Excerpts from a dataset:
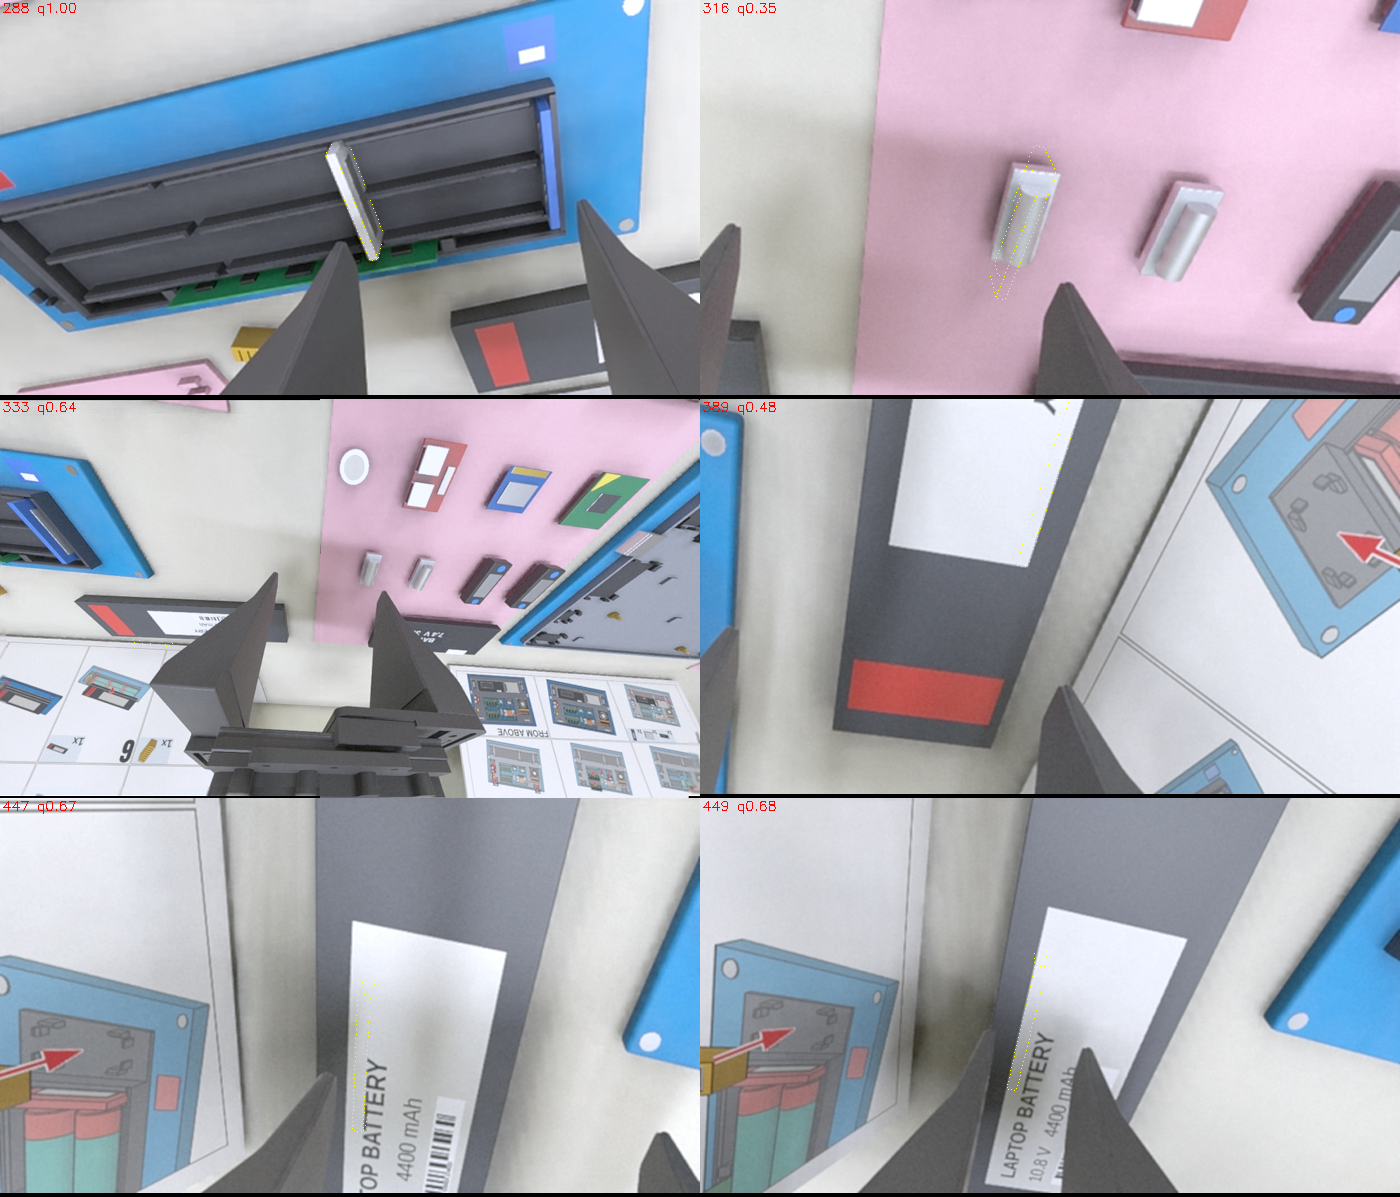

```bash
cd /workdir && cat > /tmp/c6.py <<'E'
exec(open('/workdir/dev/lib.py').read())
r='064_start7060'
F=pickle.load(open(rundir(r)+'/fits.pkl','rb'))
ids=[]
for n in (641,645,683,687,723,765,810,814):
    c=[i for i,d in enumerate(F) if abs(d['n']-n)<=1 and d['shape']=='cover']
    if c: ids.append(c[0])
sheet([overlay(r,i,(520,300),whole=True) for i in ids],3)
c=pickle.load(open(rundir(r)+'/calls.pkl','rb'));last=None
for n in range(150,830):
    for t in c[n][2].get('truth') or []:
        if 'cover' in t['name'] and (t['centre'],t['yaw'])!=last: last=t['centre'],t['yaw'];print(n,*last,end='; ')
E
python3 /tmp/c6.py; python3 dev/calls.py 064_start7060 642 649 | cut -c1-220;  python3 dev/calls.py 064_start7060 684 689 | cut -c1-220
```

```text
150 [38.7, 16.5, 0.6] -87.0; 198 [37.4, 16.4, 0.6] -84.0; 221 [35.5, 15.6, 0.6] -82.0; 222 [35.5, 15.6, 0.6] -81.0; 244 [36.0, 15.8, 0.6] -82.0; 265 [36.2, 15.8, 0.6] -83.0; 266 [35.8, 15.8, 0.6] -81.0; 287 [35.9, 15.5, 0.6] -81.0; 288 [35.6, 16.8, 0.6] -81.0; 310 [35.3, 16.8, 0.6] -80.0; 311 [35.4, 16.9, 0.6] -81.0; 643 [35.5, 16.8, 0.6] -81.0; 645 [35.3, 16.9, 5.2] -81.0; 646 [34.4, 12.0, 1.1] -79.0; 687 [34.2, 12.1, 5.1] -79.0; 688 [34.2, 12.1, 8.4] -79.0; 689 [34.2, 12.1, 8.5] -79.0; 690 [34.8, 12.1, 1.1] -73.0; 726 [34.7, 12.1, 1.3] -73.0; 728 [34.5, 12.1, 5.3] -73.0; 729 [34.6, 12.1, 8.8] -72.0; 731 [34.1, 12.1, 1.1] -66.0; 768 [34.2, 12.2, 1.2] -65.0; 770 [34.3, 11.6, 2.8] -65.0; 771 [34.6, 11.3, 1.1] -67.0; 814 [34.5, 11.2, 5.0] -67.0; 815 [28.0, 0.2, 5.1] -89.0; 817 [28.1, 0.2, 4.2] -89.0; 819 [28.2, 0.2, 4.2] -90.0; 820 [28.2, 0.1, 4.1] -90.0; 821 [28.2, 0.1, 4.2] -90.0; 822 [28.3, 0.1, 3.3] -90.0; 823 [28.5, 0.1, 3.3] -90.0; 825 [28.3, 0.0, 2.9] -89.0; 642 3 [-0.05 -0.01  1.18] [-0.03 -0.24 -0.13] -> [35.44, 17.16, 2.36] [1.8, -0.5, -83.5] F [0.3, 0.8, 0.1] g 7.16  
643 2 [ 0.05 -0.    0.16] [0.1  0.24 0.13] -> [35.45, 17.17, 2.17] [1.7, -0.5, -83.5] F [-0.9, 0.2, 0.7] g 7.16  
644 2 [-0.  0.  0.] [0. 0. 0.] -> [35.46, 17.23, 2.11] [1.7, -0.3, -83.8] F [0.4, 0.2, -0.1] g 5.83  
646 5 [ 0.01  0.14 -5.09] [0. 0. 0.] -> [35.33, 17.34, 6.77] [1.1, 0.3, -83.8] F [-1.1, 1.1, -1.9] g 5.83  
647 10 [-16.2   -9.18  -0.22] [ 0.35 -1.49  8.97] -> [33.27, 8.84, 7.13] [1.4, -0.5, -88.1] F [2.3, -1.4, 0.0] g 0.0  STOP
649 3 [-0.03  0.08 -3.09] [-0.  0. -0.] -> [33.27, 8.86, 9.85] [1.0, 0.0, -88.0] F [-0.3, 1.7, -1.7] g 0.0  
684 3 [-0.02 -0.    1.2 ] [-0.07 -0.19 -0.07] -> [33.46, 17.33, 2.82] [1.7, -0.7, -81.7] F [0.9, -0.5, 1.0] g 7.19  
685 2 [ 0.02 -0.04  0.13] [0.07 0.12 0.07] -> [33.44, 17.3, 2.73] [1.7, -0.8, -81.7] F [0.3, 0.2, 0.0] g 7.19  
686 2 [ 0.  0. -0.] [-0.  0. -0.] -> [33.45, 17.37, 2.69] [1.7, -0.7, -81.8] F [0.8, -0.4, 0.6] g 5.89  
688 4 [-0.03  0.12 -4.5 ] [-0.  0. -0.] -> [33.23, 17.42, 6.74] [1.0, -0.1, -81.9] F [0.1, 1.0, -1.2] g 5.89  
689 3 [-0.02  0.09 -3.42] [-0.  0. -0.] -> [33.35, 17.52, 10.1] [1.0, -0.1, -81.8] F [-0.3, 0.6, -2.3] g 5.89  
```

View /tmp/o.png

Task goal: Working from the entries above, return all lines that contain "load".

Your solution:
F=pickle.load(open(rundir(r)+'/fits.pkl','rb'))
c=pickle.load(open(rundir(r)+'/calls.pkl','rb'));last=None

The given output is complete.